CopenHill: Denmark’s Landmark Waste-to-Energy Plant
CopenHill is an amazing landmark in the city of Copenhagen. It is a tall sloping building in the city which has a waste-to-energy plant inside and is topped by a ski slope, a hiking trail and a climbing wall.
It thus combines a power plant and an entertainment centre. It is an 85-metre tall building where incinerators burn the city's waste. The visitors can see the burning while using a platter lift, carpet lift or glass elevator to reach to the top.
Designed in collaboration with SLA Architects, the green roof houses a lush, biodiverse ecosystem that absorbs heat, filters the air and minimizes water runoff.
The terrain is made of a synthetic turf known as Neveplast, which lets you ski with coefficient friction equal to snow. It was designed by architect Bjarke Ingels.
CopenHill building has an internal area of 41,000 square metre and is an architectural landmark and embodies the city's goal of becoming the world's first carbon neutral city. This means, the city's carbon emissions would be equivalent to its capacity to absorb carbon.
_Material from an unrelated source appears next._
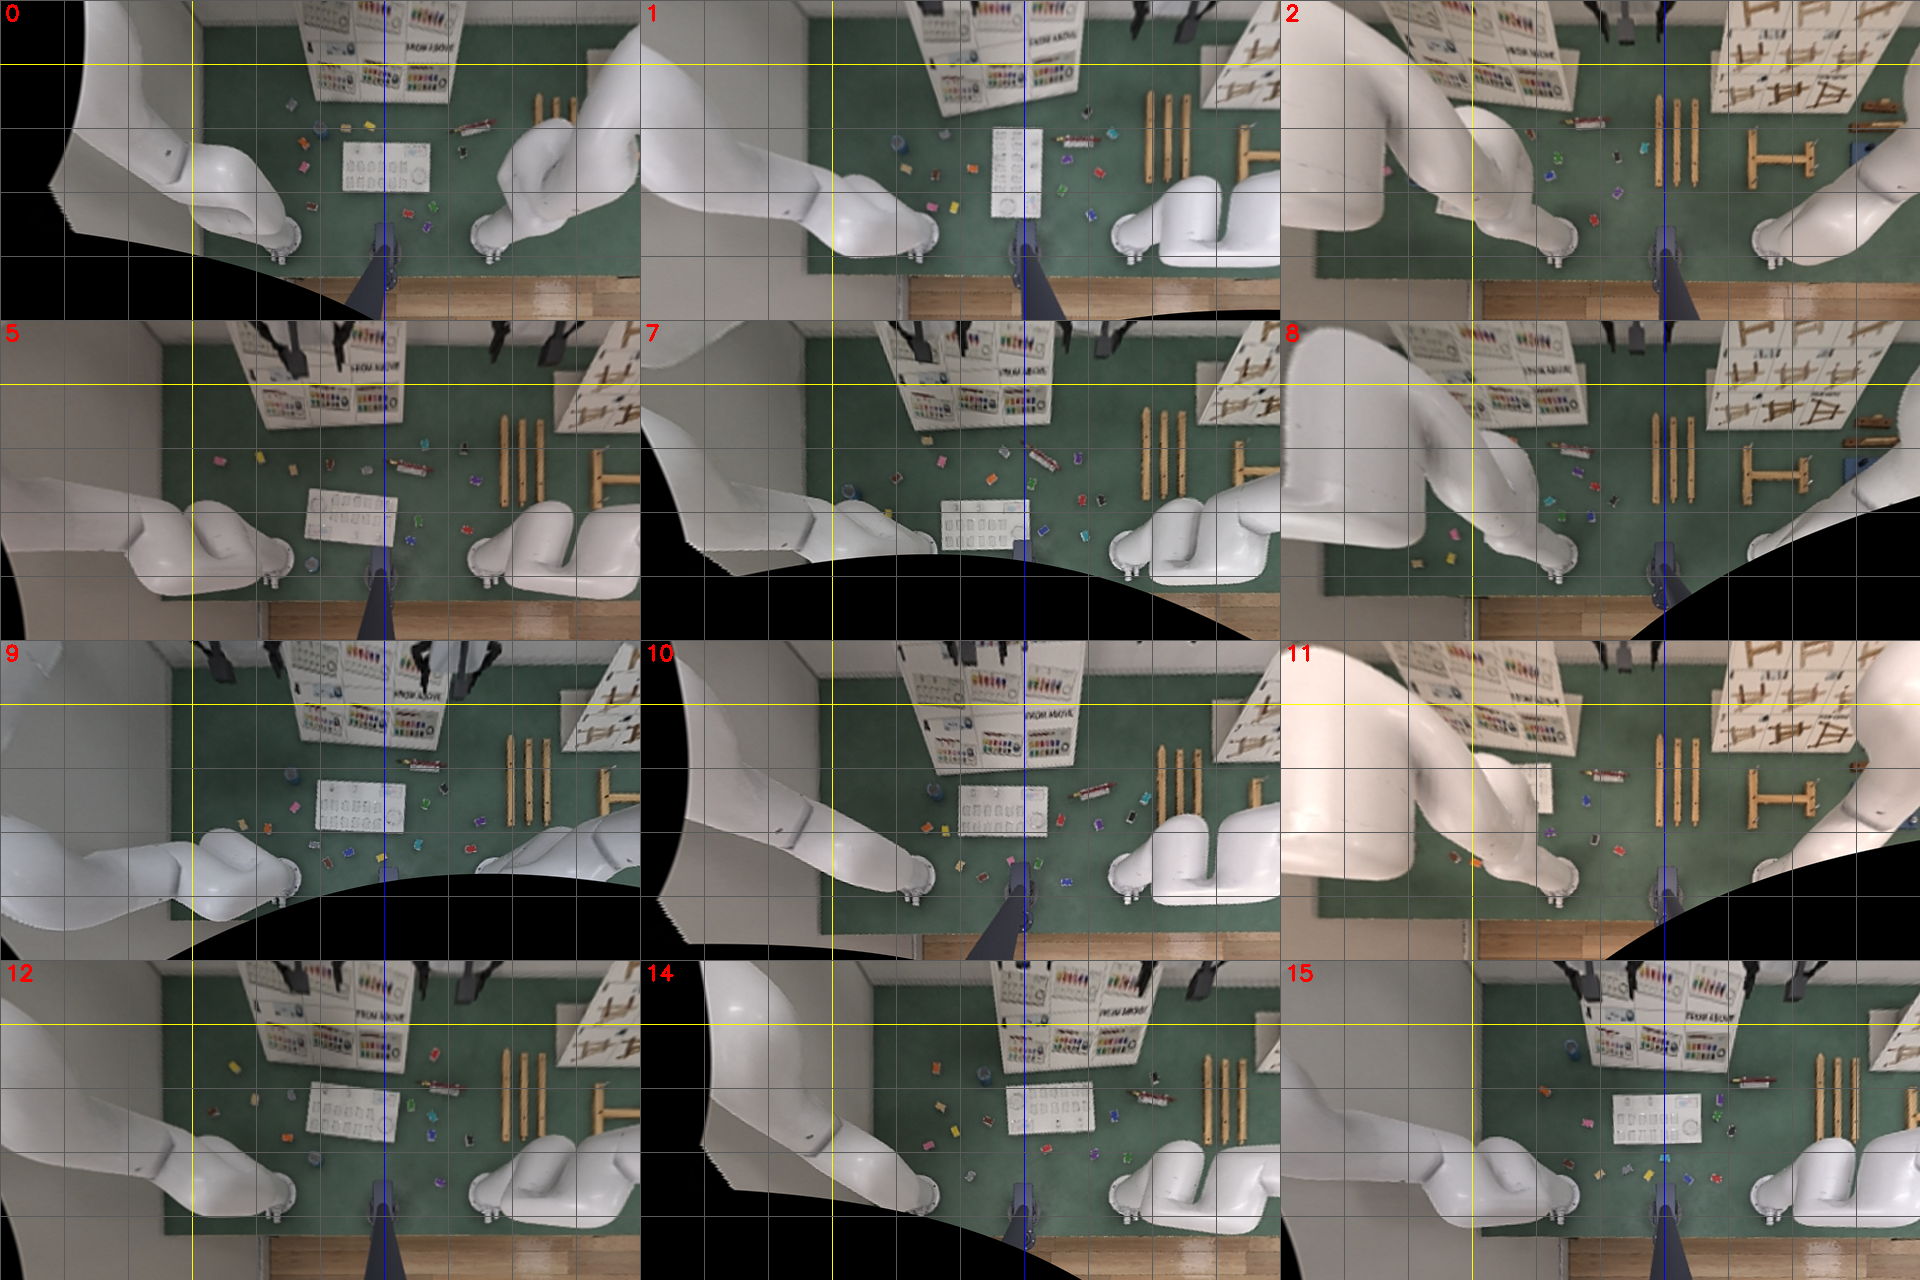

The plant was completed in 2025. Recreation buffs and visitors reaching the summit of CopenHill will feel the novelty of a mountain in an otherwise-flat country that Denmark is.
Non-skiers can enjoy the rooftop bar, cross-fit area, climbing wall or highest viewing plateau in the city before descending the 490-metre tree-lined hiking and running trail within a lush, mountainous terrain designed by Danish Landscape Architects SLA.
Meanwhile, the 10,000 square metre green roof addresses the challenging micro-climate of an 85-metre high park, rewilding a biodiverse landscape while absorbing heat, removing air particulates and minimizing stormwater runoff.